The record that came out as a result was unlike anything they’d made in the past, instilling a distinctly British atmosphere across its 15 tracks and aiming to create a far more conceptual record that incorporated elements of psychedelic pop and folk-rock. It was far removed from what they’d done in the past, and the initial lukewarm response that it received from fans at the time was a telltale sign that they’d perhaps pushed things a little too far.
Cut to the present day, and the album is celebrated for its ambition, and the way it portrays several unique snapshots of bucolic British life is rightfully hailed as a masterpiece that pushed the Kinks to their creative peak. On having written what he described in the 2014 interview as “one of the first indie albums”, Davies would say, “I wanted to write something that, if we were never heard of again, this is who we are. It was a final stand for things about to be swept away, ideals that can never be kept”.
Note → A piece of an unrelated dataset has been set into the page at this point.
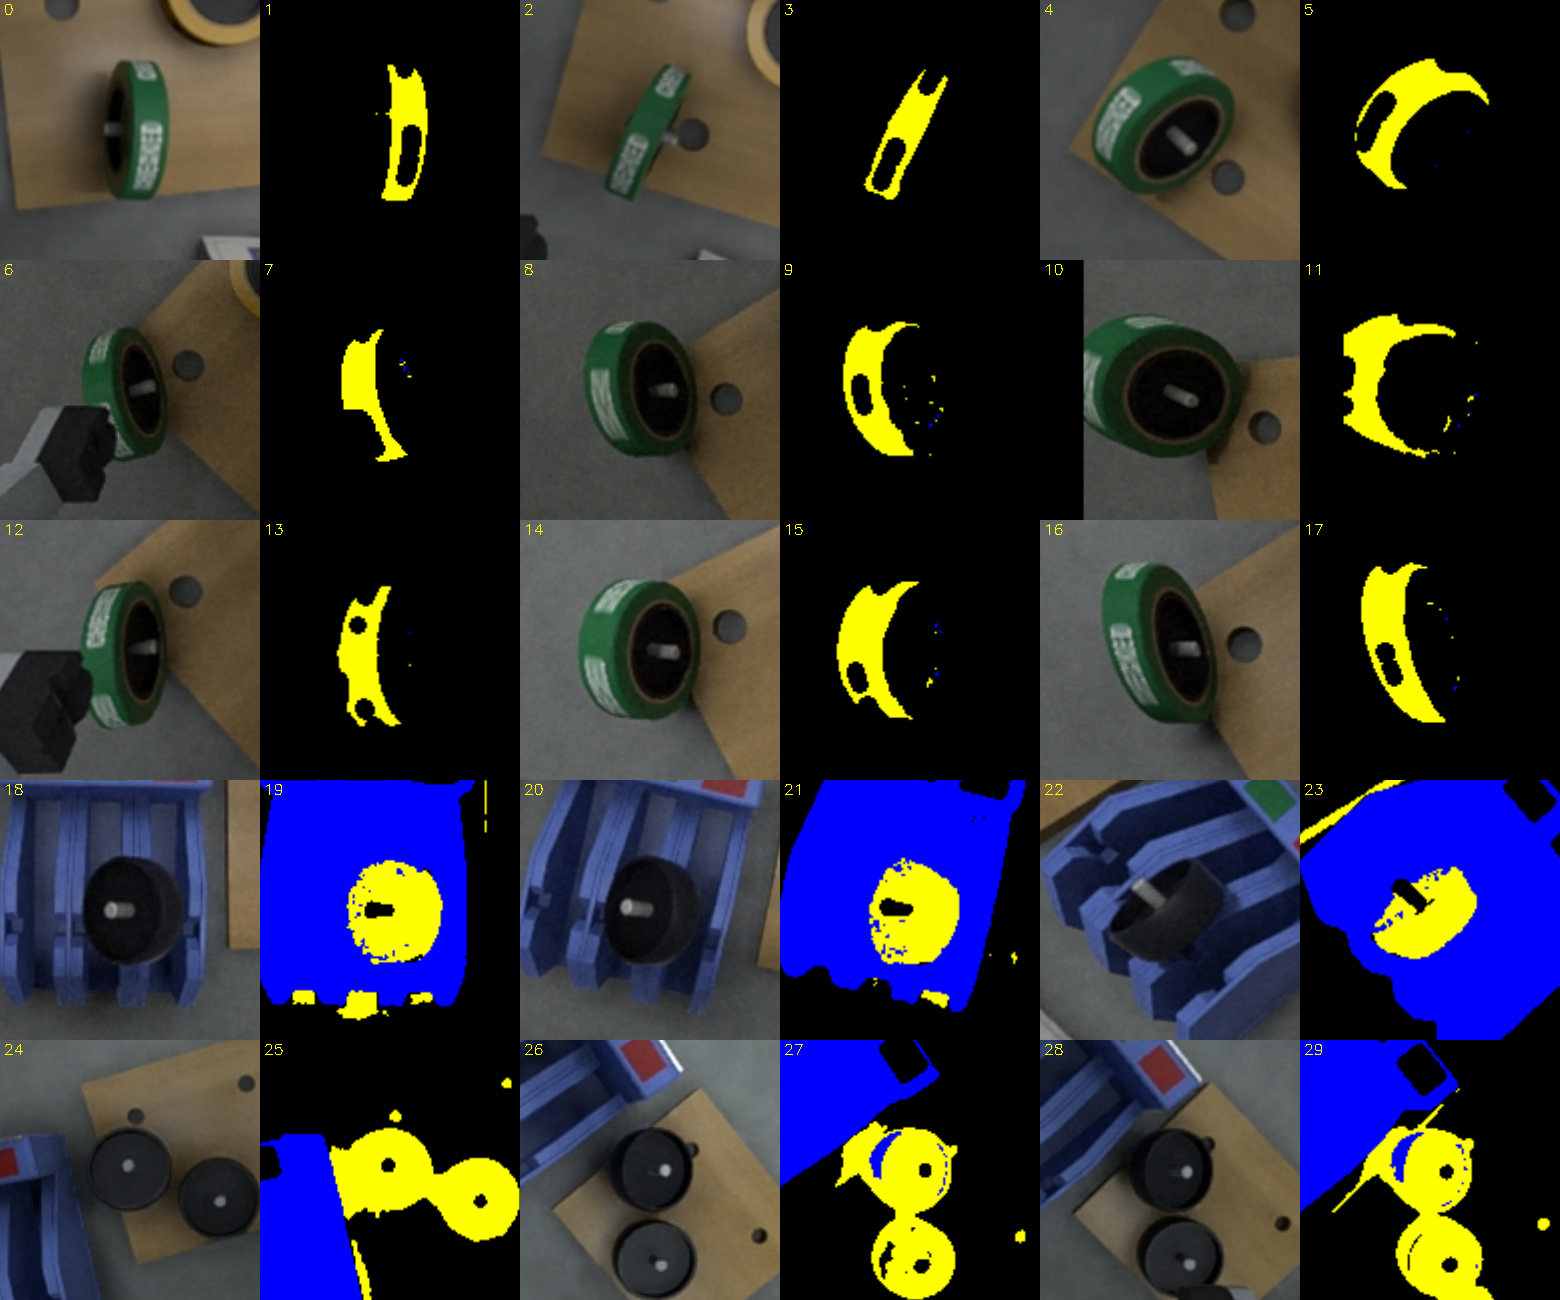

The band would go on to write another equally revered album the following year in Arthur (Or The Decline and Fall of the British Empire) that took the bitesize observations of Britishness that Village Green zoomed in on and turned them into a single narrative concept earning them even more praise for their artistic endeavours. While they’d almost all but abandoned who they were as a group until that point, they’d taken a punt on pushing themselves in a direction, and it was ultimately a decision they’d be remembered for in a much more favourable light than they were when they initially released Village Green.
“We knew it wouldn’t be successful,” summarised Davies, “But in a sense, it did everything I wanted it to do.”